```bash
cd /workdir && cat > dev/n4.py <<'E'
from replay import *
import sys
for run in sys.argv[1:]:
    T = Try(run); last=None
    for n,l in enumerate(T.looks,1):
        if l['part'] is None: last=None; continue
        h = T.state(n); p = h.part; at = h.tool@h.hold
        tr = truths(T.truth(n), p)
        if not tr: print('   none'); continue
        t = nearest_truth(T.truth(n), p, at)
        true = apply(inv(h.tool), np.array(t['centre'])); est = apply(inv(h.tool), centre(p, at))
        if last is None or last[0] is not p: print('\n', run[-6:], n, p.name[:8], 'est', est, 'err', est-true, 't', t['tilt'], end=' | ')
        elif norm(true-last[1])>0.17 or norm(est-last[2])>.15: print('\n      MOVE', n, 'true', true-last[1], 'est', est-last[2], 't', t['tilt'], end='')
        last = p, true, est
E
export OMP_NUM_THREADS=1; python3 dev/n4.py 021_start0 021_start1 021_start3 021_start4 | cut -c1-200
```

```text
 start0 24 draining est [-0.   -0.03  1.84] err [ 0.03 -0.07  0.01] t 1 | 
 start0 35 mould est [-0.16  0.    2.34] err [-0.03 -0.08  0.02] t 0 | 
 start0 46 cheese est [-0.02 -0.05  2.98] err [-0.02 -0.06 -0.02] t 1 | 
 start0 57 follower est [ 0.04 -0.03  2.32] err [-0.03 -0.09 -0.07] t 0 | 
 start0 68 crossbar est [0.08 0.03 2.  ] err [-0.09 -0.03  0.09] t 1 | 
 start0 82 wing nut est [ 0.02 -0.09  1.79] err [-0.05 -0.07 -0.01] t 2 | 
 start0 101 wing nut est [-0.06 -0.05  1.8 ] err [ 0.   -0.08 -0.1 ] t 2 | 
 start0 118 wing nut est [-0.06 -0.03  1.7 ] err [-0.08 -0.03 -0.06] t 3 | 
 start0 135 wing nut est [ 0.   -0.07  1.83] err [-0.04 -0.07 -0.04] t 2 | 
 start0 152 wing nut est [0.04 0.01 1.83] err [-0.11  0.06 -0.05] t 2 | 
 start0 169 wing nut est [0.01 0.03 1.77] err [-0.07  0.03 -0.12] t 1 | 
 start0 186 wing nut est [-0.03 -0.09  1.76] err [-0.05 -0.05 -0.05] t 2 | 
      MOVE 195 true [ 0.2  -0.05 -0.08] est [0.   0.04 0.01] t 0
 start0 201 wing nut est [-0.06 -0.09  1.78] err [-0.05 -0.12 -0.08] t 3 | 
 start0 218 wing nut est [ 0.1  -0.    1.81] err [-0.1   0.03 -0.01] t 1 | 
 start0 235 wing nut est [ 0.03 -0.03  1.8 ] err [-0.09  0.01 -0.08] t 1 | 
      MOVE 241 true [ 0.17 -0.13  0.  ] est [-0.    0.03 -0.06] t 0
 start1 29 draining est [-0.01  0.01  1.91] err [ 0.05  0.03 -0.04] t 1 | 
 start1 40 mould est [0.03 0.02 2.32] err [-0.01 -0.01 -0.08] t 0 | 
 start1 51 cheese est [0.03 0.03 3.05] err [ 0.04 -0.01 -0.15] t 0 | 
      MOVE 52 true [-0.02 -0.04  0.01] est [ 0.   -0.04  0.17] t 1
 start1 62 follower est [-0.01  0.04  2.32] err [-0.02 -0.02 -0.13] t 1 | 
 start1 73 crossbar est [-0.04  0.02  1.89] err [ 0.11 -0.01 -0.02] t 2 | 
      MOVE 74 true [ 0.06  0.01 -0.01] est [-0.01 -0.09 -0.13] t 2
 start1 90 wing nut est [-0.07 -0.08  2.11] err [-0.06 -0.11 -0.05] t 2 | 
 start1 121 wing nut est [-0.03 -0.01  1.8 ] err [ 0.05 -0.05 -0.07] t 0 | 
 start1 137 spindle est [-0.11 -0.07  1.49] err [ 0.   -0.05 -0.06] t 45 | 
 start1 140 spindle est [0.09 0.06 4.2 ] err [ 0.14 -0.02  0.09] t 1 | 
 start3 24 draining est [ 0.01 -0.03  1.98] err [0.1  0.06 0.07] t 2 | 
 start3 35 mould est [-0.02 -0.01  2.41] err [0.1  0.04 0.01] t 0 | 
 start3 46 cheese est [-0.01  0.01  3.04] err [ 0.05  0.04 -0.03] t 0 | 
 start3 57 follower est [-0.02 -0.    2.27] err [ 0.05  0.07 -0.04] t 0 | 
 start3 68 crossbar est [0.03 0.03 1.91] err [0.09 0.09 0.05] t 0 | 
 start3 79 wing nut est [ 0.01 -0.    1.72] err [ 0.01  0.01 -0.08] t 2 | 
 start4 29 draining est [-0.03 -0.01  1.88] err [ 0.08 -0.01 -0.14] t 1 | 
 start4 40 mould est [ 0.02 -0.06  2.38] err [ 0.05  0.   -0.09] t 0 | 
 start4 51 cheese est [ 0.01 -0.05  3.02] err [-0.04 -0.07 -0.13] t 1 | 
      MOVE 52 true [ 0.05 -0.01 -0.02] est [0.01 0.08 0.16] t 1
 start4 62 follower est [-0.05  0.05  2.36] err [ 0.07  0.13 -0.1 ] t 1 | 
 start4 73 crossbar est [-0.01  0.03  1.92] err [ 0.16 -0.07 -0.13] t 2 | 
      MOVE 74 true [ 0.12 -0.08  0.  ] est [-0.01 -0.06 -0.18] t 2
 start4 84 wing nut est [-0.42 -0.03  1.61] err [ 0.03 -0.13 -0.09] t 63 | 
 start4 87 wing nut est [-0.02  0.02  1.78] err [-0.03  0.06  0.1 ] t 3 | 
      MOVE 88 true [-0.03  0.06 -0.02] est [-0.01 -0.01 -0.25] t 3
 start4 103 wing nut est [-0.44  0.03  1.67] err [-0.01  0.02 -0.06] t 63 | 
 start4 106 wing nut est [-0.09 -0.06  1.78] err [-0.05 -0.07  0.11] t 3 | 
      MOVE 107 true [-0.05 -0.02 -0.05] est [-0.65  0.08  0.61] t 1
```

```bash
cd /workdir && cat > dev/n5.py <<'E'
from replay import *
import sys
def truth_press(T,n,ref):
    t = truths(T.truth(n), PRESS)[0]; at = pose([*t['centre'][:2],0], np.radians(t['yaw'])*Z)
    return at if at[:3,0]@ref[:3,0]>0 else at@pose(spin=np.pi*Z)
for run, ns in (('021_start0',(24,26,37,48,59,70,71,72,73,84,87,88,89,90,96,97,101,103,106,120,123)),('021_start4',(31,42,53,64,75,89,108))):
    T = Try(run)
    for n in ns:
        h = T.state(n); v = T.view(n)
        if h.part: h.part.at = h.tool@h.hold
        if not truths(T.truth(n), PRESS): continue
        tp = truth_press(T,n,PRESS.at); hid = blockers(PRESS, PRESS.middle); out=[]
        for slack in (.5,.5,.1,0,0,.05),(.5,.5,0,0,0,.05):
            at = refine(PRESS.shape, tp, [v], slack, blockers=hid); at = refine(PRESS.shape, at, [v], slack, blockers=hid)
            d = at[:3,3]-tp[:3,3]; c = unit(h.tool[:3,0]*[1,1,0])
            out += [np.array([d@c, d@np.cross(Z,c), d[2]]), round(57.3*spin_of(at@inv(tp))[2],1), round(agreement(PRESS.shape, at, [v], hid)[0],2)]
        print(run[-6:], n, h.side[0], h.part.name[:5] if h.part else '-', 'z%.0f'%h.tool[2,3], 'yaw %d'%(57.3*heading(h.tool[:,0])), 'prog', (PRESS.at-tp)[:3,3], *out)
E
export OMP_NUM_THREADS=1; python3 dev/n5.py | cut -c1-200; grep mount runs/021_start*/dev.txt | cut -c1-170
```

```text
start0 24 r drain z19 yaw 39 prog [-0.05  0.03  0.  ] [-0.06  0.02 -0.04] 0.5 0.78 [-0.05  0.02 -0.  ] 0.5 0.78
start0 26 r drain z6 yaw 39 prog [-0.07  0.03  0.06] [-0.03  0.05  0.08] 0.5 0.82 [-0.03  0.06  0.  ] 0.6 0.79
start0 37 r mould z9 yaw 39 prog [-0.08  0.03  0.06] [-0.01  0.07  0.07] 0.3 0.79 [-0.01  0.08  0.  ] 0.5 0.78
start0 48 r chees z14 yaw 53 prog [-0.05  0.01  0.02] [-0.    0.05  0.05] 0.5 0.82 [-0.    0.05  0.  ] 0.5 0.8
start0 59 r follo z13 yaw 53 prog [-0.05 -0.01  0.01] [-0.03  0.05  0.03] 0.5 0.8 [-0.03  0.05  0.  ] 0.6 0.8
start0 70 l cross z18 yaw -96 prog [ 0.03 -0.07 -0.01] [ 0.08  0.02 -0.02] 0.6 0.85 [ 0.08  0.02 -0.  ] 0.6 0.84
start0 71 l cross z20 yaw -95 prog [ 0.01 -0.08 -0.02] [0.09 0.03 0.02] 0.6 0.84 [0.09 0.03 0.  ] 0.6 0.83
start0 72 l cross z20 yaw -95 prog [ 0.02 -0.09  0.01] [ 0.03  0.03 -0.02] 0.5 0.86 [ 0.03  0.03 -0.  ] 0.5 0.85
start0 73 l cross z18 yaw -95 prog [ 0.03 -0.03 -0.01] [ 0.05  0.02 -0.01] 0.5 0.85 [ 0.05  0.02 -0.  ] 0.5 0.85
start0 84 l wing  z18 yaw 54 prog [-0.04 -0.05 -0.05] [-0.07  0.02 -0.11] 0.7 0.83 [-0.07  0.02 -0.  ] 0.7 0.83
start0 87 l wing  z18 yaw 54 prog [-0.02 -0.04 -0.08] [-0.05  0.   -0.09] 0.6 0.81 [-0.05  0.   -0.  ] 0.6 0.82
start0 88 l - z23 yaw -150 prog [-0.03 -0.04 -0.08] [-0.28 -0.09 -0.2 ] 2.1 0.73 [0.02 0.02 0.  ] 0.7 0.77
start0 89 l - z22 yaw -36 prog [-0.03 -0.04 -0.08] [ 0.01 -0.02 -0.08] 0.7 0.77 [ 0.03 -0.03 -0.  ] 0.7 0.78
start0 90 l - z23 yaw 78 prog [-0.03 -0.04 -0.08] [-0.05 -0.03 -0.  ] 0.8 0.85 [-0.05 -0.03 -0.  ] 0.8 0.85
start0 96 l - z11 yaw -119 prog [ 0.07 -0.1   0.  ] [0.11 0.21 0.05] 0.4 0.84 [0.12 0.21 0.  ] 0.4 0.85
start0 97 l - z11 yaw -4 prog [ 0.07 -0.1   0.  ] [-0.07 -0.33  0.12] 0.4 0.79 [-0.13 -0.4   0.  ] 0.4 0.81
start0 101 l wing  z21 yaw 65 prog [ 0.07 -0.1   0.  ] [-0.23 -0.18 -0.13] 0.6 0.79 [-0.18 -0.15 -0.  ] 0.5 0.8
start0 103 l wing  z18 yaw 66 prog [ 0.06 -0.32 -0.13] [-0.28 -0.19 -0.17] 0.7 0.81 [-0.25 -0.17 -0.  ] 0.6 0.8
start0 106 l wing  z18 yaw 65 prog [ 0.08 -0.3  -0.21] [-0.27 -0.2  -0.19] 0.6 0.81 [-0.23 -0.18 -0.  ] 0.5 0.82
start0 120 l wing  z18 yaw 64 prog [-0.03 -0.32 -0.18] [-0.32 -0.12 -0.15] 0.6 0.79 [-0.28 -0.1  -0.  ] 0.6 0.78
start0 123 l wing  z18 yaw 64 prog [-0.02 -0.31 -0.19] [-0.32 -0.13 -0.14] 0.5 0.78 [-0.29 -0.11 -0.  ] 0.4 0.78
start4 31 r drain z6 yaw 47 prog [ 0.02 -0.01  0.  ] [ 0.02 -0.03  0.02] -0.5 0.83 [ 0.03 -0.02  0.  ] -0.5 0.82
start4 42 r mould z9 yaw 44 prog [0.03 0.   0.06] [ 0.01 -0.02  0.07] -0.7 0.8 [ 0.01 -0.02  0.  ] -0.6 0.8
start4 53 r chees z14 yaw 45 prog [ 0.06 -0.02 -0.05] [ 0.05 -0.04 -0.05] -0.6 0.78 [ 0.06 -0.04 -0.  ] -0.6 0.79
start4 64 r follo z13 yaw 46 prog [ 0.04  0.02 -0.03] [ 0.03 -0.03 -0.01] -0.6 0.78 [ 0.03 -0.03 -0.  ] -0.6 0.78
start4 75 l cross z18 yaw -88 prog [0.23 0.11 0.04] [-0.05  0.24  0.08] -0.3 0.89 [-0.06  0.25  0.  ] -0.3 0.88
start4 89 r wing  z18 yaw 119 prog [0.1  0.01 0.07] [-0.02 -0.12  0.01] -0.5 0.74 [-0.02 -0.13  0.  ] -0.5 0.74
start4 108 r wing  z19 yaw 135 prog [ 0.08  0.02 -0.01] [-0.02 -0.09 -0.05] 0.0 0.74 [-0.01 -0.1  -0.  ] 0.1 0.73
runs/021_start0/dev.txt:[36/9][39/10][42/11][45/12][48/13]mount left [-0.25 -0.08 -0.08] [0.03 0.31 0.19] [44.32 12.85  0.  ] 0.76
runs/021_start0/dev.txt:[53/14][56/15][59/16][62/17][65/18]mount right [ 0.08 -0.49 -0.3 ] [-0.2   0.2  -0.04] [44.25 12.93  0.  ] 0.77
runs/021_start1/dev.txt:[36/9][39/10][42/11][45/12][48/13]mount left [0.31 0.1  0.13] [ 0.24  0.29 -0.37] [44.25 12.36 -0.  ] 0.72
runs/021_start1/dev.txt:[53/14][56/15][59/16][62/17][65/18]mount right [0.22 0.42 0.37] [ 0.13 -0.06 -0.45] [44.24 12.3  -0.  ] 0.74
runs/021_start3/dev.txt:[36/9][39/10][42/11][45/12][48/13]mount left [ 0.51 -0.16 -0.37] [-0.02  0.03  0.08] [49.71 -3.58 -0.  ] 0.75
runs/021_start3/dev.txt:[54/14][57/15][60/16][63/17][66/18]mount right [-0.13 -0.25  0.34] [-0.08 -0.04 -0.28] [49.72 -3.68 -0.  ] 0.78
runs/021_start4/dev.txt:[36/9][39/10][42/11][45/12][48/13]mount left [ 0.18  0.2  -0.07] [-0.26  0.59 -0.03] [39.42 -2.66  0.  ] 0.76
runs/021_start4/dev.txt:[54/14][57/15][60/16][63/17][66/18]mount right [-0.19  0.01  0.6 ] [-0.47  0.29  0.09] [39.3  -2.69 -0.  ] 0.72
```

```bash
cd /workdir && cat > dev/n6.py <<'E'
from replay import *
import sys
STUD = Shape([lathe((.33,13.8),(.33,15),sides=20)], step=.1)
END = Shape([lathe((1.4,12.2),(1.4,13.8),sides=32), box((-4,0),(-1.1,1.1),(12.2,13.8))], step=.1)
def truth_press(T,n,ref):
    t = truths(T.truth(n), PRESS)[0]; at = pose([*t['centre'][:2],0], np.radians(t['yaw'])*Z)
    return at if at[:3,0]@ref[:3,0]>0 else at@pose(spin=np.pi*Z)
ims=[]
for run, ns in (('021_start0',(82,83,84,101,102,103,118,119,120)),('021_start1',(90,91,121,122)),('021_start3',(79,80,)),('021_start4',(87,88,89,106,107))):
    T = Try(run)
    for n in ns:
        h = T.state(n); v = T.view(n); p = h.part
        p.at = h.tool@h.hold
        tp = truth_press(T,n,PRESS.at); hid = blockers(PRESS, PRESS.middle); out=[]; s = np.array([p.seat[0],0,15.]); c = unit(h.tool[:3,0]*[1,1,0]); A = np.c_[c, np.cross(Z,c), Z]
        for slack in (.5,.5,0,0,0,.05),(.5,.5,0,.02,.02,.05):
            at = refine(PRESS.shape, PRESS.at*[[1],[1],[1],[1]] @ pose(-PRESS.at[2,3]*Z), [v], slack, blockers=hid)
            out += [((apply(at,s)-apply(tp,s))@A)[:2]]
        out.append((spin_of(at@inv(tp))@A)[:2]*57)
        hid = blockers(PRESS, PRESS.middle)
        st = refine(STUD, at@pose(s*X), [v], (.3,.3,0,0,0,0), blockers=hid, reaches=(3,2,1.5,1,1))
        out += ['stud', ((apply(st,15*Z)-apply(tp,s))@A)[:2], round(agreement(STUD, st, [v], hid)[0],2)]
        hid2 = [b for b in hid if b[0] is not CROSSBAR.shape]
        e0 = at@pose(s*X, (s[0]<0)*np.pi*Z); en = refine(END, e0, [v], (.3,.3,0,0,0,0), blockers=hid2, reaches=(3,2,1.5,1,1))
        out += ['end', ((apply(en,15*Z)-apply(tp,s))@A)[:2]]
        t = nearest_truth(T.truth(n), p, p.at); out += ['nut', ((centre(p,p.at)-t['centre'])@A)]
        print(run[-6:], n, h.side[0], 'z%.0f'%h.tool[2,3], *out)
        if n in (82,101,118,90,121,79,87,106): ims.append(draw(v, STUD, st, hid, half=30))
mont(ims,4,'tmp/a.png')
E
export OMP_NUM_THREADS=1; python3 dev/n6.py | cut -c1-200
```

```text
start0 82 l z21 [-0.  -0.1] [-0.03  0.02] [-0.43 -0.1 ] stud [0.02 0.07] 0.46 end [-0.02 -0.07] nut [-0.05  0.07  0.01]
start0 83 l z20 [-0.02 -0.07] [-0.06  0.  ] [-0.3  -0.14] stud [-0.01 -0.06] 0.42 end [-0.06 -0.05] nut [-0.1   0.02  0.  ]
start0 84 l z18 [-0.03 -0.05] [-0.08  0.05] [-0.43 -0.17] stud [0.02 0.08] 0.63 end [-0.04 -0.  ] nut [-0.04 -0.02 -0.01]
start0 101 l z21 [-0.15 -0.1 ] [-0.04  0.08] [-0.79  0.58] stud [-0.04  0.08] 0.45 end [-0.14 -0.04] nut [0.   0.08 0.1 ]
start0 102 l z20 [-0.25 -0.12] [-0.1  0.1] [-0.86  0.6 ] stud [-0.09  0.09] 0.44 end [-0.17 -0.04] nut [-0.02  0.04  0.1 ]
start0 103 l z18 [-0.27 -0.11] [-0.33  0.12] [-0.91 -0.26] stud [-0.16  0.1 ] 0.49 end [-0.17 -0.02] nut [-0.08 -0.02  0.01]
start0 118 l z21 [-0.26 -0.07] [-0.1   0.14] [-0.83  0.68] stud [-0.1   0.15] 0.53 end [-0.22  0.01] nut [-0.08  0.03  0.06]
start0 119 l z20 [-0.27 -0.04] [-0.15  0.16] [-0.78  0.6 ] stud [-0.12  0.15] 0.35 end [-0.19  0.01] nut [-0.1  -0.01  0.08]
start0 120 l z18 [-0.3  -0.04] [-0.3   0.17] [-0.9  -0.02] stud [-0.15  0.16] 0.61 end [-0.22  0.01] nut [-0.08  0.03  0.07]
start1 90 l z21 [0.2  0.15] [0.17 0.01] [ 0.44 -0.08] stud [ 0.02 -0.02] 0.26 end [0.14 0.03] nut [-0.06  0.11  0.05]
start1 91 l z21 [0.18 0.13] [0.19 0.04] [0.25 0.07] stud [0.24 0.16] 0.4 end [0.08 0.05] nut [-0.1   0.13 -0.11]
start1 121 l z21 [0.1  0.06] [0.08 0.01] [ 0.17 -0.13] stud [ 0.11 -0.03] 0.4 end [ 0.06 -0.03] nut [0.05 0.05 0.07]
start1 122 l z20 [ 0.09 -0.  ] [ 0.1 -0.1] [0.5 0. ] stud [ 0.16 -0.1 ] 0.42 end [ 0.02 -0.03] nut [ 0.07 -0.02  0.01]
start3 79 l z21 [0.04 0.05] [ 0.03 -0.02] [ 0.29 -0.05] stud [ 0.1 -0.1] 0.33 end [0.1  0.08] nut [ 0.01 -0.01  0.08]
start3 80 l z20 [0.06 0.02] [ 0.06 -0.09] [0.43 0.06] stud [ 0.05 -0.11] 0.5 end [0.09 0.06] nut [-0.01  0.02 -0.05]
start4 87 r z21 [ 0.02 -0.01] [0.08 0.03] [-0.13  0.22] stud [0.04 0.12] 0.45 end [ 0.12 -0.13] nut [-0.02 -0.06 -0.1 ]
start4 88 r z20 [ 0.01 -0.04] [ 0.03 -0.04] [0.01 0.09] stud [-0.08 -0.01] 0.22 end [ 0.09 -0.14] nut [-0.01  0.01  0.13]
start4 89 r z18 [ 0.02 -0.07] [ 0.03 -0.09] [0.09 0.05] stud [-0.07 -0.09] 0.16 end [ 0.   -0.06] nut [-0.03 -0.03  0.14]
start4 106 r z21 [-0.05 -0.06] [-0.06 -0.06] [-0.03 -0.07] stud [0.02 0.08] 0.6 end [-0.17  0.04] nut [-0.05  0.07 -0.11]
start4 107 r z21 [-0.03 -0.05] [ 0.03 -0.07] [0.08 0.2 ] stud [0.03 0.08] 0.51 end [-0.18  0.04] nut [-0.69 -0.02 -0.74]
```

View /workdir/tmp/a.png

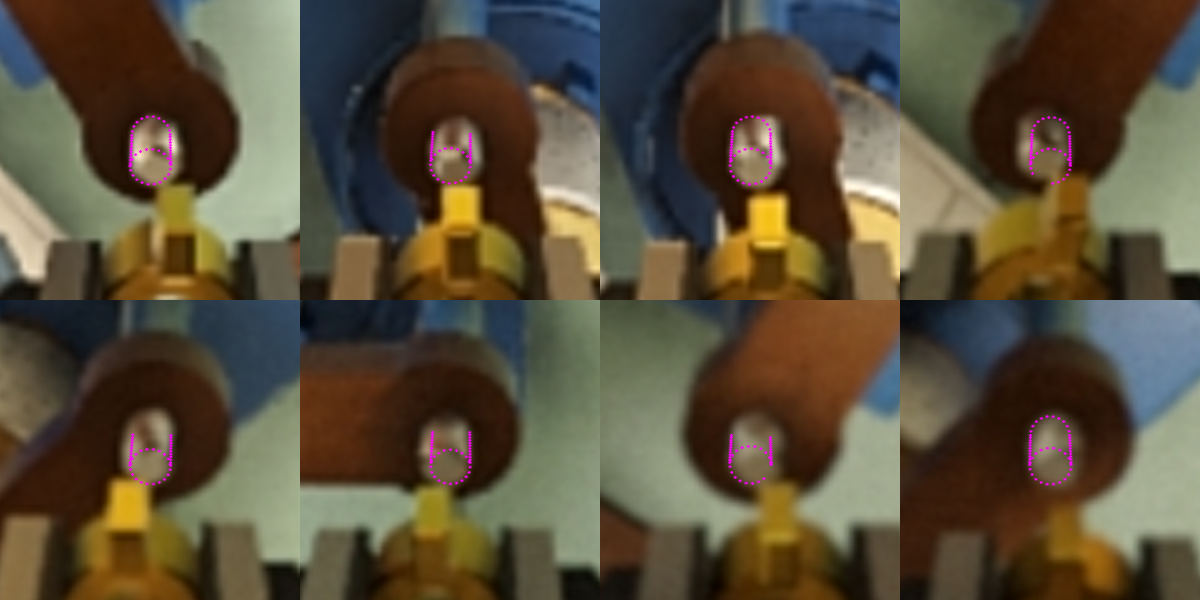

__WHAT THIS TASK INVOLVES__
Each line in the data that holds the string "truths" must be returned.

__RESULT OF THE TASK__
        tr = truths(T.truth(n), p)
    t = truths(T.truth(n), PRESS)[0]; at = pose([*t['centre'][:2],0], np.radians(t['yaw'])*Z)
        if not truths(T.truth(n), PRESS): continue
    t = truths(T.truth(n), PRESS)[0]; at = pose([*t['centre'][:2],0], np.radians(t['yaw'])*Z)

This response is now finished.